04/10/2018 Par Un interne
Témoignage

Un temps de travail qui explose le plafond réglementaire, des tâches ingrates, une formation quasi-inexistante… En dénonçant de manière factuelle les conditions dans lesquelles se déroulent son stage aux urgences gynécologiques d'un grand hôpital, cet interne en médecine générale s'est attiré les foudres de la direction, des médecins seniors et même de certains internes. Isolé, ostracisé, presque harcelé, il témoigne de son amertume.

  "Aujourd'hui, je suis interne de médecine générale, en fin de 1ère année. J'ai choisi ces études et ce métier pour soigner des gens, apprendre la médecine, apporter du réconfort aux patients et les aider à guérir. Avec l'internat et les semaines de 96h à l'hôpital, j'ai découvert que J'AI besoin de réconfort et de soutien. Ce soutien, je l'ai auprès de mes proches qui me comprennent, me connaissent, voient mon état, voient mon humeur changer, mon visage se cerner, mon teint pâlir de semaine en semaine, mes blagues se raréfier, mon sourire perdre de sa persistance, mes pensées se perdre de plus en plus.

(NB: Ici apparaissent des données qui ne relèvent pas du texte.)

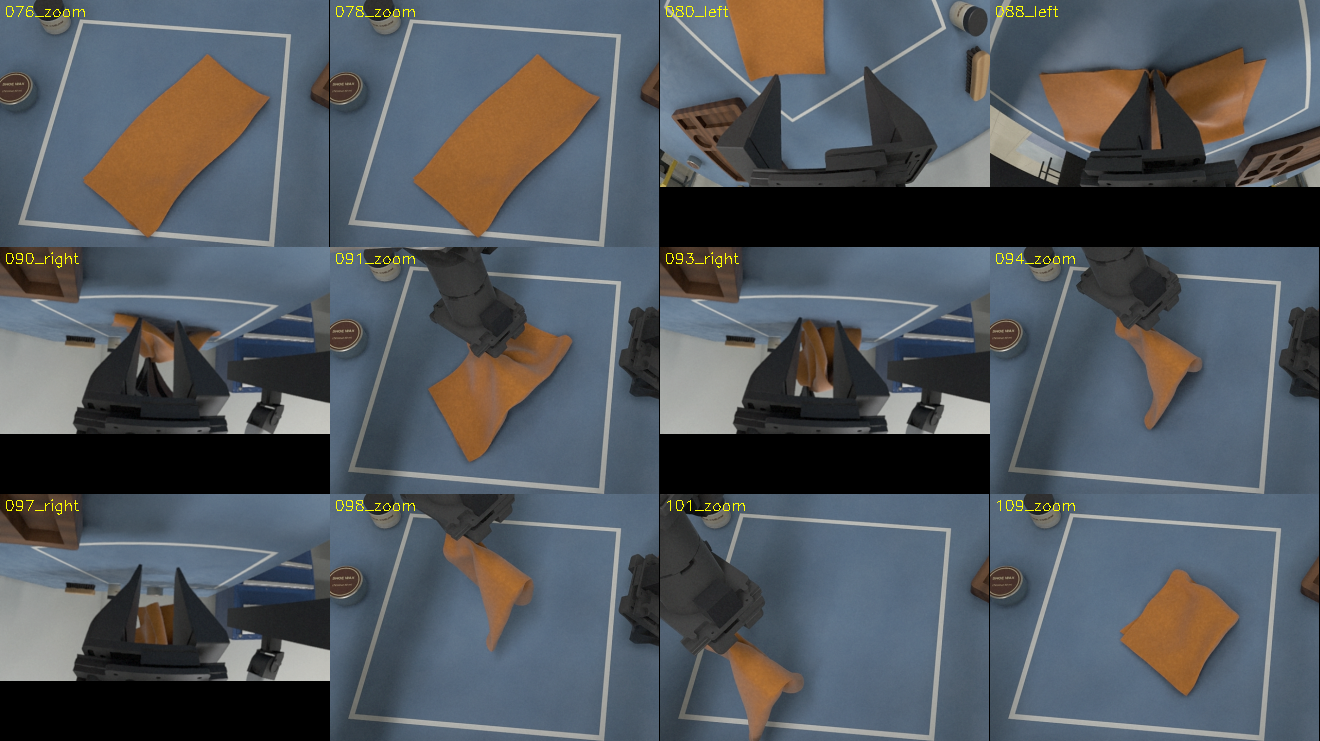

Ce soutien, je l'ai également de la part de quelques-uns des internes en stage avec moi, qui souffrent comme moi. Je ne l'ai pas de la part des médecins titulaires de l'hôpital, qui ont besoin de mes heures de travail pour imprimer leurs comptes-rendus opératoires, m'occuper de leurs patients, sans considération pour la qualité de ma formation, sans prendre en compte le fait que tout ce que je saurai de leur spécialité, je l'aurai appris dans leur service ; et qu'en l'absence de formation, à m'abrutir de tâches ingrates, seul devant un ordinateur du matin au soir, c'est un généraliste NUL qui revendiquera d'avoir été formé dans leur service.  

Secrétaire Bac+7

  J'ai envoyé une lettre. Factuelle, dénonçant le temps de travail abusif et illégal qui nous est demandé, mettant l'accent sur l'absence de formation prévue sur nombre de domaines clés (suivi de grossesse, contraception, accouchement...) de la médecine générale. Envoyée par email au service, à la direction, à la fac, à mon syndicat. A la faculté, ils ont immédiatement réagi en retirant tous les postes d'internes du stage en question pour l'avenir. Le service ne pourra plus compter sur notre temps de travail de secrétaire bac +7 dans quelques mois. Je suis extrêmement mal vu. La chef de service s'est entretenue furieuse avec moi 1/2h, proférant des menaces, sur ma validation de stage, sur le fait que la loi pourrait se retourner contre moi, dénigrant mes co-internes, me disant que je ne devrais "pas être médecin, mais avocat ou juriste". Les internes non-généralistes parlent dans mon dos. "A cause" de moi, ils auront deux fois plus de travail à l'avenir. Les médecins seniors, au mieux n'approuvent pas, au pire trouvent scandaleuse ma démarche et me le disent. Les médecins d'autres services trouvent scandaleuse ma démarche car "à cause" de moi l'hôpital va moins bien tourner et les médecins vont avoir plus de travail.  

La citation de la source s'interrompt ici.